Adam Answers Year in Review: Part 2

The end of the year is nearly here and we at AOPA Aviation Finance want to continue highlighting some of our favorite "Adam Answers" of 2017. This is part 2 of our two-part series of aircraft financing reflection. 
Adam Answers
Question: Are aircraft loans amortization loans or fixed rate loans?

Answer: Based on the size of the loan, our lenders can offer a variety of different structures. Most loans have fixed rates for the entire length of the loan. There are also options for balloon or adjustable rate structures. With these types of loans, the rate would be fixed for a shorter term (typically 3-7 years) with the monthly payment based on a longer amortization. Balloon and adjustable loans also offer lower rates than standard fixed rate structures. Please give us call and we can help you determine which loan structure is right for your needs.

Question: Is there financing for SLSA and ELSA ready-to-fly aircraft?

Answer: Yes, we have lending options for most LSA’s. Since these aircraft do not typically have book values, lenders look for at least 25 registered with the FAA and three comparable listings. If the make and model does not meet this requirement, a desktop appraisal would be needed. AOPA Aviation Finance will help coordinate any appraisal with the lender. 

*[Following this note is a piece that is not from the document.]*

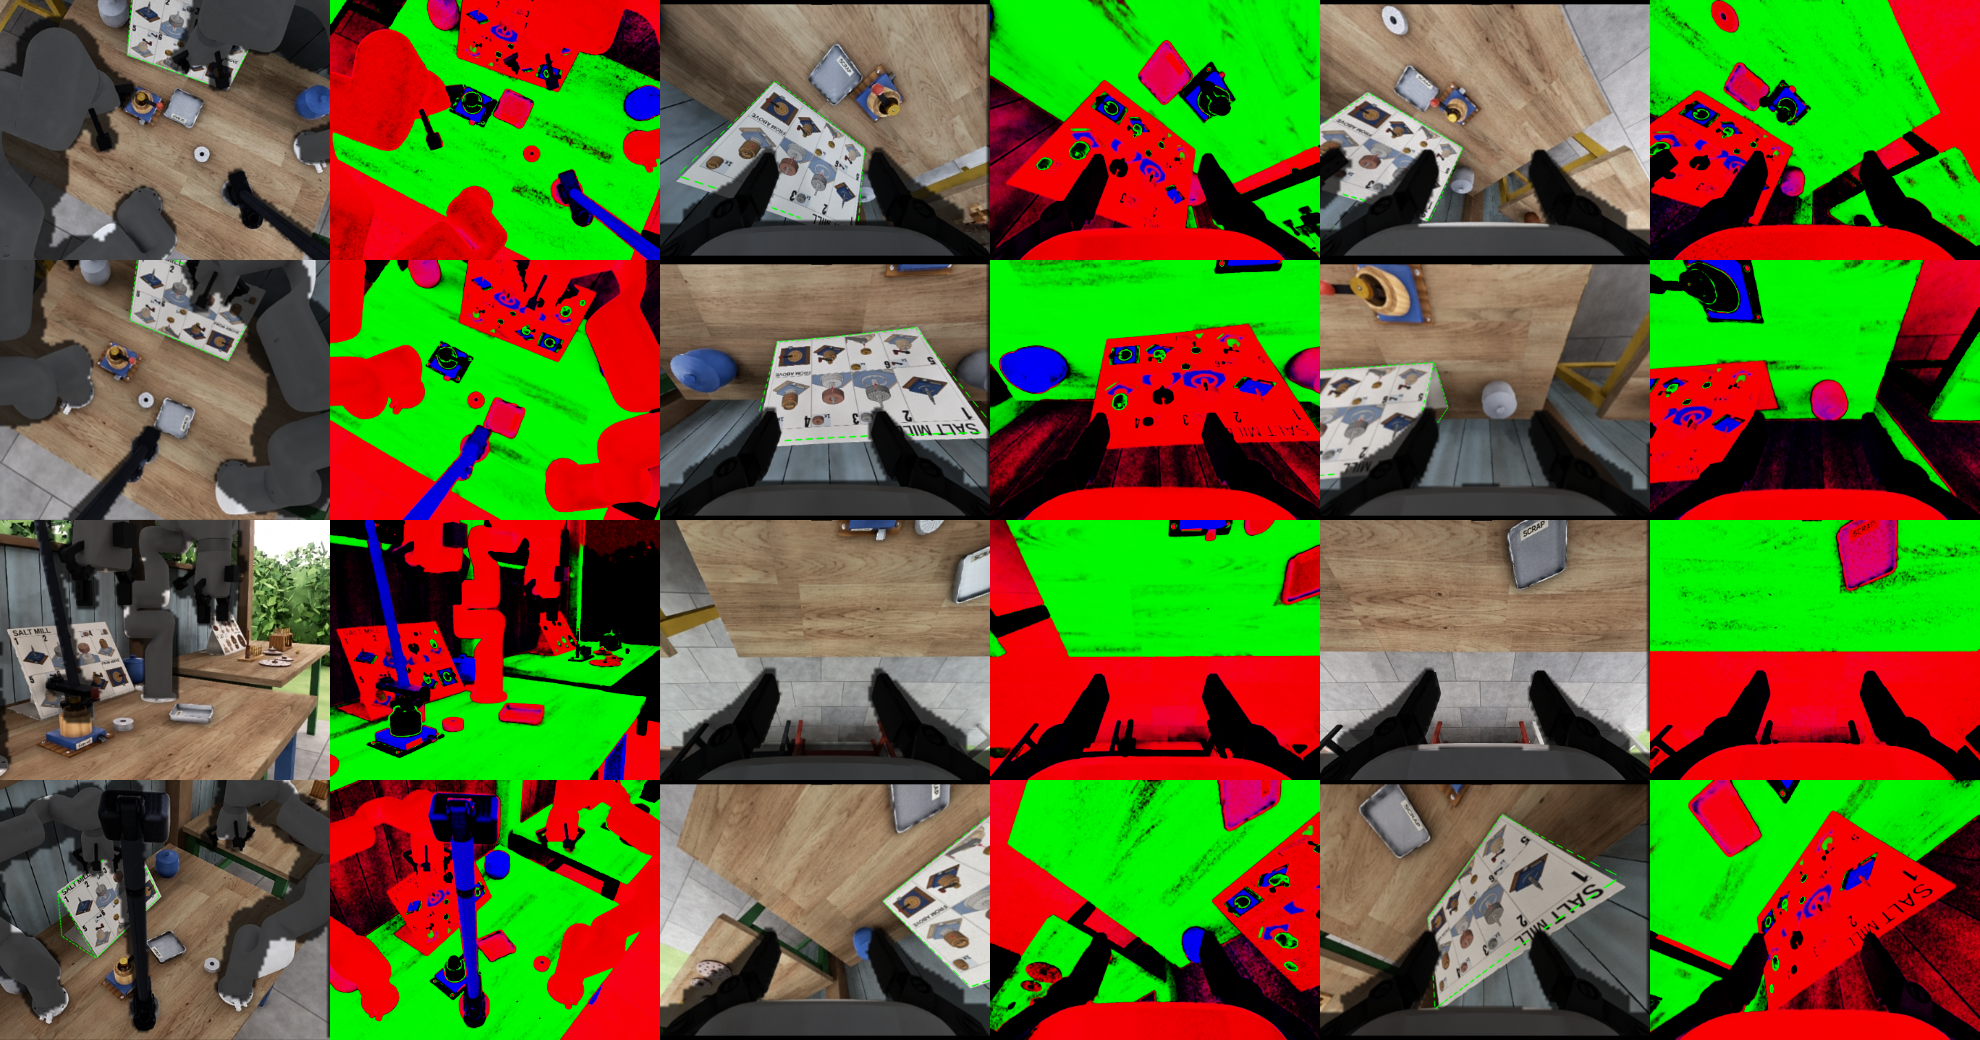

Question: What are your thoughts on loans for fractional ownership versus co-ownership? 

Answer: It’s not uncommon for people to mistake fractional ownership with co-ownership and not recognize the significant differences.

Fractional ownership, where there’s a fractional management provider like NetJets or Planesense and the company flies and maintains your “share” of the aircraft, have very limited financing options. The reason for this is that lenders are rarely able to fully secure their collateral interest in these loans. Also, making things challenging is they must assess both your personal financial situation as well as the financial health of the fractional operator. For the strongest fractional providers there are some options, however, financing is limited and you can expect terms of no more than five years. As an aside, if you anticipate flying more than 25 hours annually, fractional ownership can be a very cost-effective way to gain access to larger aircraft…just don’t expect to be able to fly the plane!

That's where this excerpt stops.